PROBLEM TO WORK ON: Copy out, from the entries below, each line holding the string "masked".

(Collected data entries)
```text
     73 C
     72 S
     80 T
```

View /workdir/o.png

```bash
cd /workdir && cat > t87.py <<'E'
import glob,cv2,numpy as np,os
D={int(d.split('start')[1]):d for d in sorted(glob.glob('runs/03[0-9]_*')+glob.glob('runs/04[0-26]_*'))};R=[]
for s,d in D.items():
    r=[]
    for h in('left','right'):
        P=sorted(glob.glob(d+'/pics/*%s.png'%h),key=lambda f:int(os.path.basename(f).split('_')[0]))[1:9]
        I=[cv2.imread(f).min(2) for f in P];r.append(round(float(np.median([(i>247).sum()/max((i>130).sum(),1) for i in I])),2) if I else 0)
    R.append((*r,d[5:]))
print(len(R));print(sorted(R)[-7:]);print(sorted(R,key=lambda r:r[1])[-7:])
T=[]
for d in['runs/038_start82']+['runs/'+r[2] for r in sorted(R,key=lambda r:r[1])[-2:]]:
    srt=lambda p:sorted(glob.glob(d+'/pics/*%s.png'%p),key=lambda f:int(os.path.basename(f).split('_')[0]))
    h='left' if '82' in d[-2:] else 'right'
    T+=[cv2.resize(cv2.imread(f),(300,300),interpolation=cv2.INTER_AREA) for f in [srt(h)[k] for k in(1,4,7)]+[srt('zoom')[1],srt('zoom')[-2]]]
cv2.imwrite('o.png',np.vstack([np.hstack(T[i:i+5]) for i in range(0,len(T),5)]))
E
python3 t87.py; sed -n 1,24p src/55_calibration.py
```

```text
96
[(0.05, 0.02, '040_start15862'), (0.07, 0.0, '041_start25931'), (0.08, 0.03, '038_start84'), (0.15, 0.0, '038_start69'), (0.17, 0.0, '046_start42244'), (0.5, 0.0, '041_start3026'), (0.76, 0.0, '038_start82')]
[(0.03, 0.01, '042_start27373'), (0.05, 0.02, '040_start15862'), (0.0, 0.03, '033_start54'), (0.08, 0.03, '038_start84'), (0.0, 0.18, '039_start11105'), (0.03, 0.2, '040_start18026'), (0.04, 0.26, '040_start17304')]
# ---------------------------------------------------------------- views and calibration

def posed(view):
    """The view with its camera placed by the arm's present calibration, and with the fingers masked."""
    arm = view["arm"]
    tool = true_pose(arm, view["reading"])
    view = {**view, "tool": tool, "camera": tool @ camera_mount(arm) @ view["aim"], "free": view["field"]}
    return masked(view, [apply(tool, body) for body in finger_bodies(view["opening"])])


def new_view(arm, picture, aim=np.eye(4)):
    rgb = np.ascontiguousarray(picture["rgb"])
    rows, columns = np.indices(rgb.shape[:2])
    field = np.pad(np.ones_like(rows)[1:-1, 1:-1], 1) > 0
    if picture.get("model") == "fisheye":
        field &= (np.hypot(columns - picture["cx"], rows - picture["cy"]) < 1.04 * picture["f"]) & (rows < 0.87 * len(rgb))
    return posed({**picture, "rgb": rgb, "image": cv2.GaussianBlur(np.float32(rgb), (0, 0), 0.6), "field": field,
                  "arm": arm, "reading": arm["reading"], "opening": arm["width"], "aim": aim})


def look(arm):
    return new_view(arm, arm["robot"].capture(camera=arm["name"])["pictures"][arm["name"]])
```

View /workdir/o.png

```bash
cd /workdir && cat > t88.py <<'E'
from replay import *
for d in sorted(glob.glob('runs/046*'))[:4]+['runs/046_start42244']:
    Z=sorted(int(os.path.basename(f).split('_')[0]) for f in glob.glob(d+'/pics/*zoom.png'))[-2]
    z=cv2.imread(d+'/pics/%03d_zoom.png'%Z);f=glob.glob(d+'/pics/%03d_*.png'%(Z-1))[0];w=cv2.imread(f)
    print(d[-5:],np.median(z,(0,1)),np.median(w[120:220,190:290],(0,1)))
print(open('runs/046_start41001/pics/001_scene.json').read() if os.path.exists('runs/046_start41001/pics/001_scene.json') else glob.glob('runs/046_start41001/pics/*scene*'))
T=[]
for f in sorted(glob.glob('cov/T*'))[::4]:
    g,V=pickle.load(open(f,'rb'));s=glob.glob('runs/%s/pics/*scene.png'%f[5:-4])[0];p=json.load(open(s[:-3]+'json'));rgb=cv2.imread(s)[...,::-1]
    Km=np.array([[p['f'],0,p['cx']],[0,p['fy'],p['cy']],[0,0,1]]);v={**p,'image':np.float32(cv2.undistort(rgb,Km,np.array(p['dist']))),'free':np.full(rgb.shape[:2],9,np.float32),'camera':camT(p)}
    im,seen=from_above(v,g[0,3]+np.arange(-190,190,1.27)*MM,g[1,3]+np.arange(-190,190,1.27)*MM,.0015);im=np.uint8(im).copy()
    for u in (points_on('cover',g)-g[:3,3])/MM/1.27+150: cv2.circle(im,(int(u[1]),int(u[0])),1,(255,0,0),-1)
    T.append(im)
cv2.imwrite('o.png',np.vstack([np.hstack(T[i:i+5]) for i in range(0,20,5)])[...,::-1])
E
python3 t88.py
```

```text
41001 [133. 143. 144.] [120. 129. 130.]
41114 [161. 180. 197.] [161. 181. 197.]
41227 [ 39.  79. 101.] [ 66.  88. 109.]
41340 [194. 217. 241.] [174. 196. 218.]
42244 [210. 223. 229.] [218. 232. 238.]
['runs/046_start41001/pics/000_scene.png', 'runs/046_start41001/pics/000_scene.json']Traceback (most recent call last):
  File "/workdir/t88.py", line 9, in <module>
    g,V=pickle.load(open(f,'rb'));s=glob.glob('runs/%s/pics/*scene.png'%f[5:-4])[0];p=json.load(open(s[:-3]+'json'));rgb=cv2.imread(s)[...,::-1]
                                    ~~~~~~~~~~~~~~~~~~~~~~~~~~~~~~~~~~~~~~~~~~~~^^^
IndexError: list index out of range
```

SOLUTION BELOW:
    """The view with its camera placed by the arm's present calibration, and with the fingers masked."""
    return masked(view, [apply(tool, body) for body in finger_bodies(view["opening"])])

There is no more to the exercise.